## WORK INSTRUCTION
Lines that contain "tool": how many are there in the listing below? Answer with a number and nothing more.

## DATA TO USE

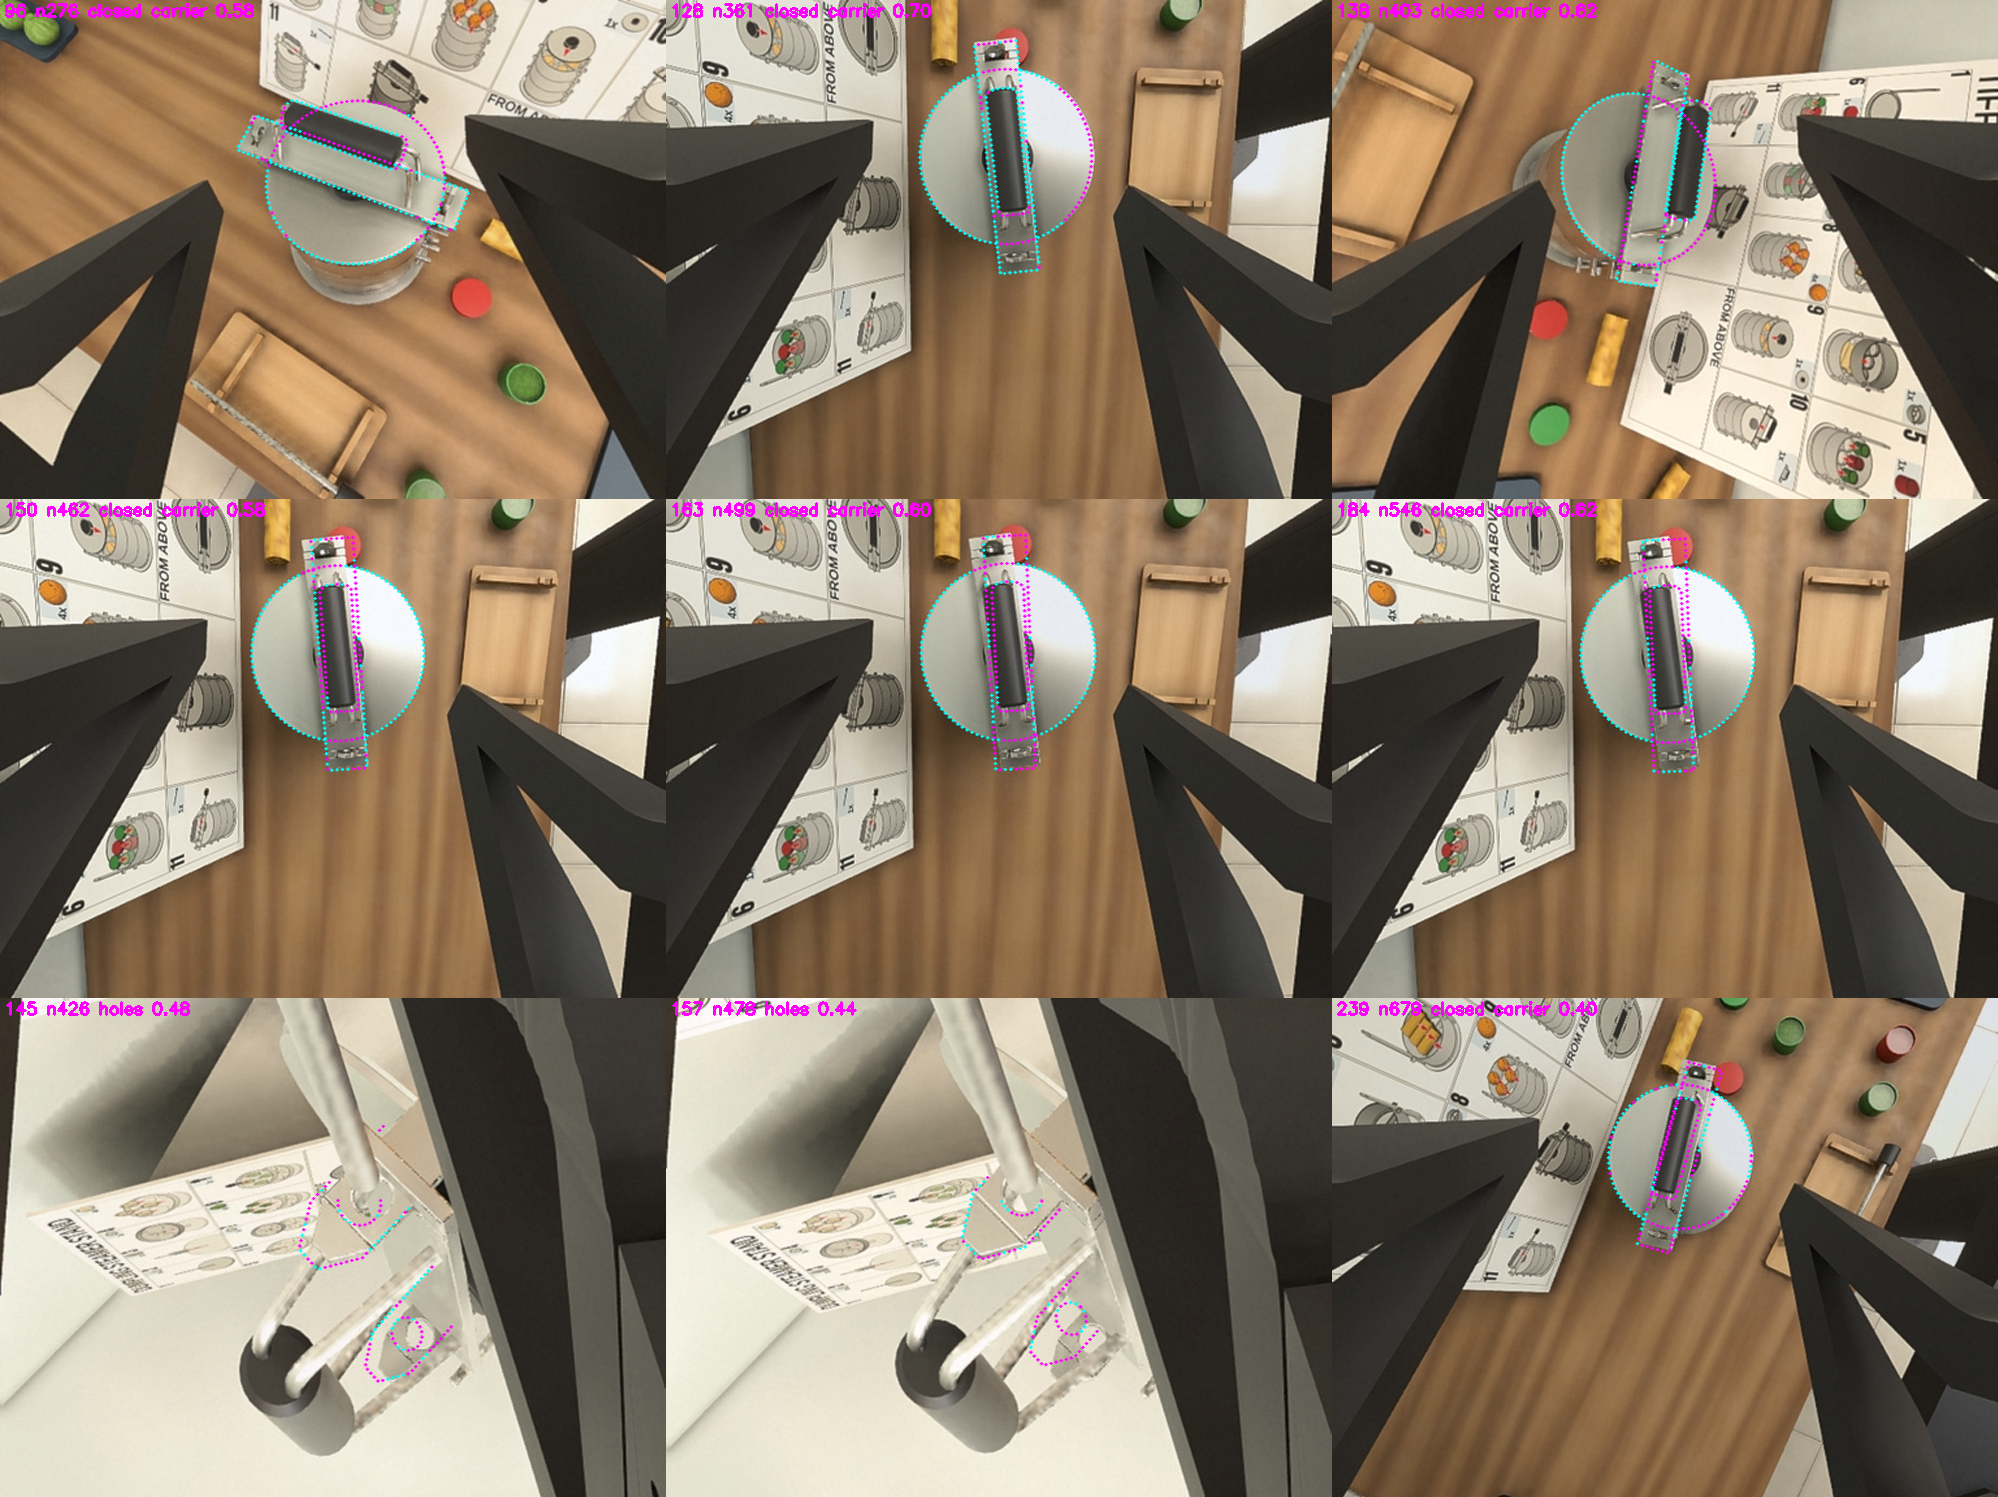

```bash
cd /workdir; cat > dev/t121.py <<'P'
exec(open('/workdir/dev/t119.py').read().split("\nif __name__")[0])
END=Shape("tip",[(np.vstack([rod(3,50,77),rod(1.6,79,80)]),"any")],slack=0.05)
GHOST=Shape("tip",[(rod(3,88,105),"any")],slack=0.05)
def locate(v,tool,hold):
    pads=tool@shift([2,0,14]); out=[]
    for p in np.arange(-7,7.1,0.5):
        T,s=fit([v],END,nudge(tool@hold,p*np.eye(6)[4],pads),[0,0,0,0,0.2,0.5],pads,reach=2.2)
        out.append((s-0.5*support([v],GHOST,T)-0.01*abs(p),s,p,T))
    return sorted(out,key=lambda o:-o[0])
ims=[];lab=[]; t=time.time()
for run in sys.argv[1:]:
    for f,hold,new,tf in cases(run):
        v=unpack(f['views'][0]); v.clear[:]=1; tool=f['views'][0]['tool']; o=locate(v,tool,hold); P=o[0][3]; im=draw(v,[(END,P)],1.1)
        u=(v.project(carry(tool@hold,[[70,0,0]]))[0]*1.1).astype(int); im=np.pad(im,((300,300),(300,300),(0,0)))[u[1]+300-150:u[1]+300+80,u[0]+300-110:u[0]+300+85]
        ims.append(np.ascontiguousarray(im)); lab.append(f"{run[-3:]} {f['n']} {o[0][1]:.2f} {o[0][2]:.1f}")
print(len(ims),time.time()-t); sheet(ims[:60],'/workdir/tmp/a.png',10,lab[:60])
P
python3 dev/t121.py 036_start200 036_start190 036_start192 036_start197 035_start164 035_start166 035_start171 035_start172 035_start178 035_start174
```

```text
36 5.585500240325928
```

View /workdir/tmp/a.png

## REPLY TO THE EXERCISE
5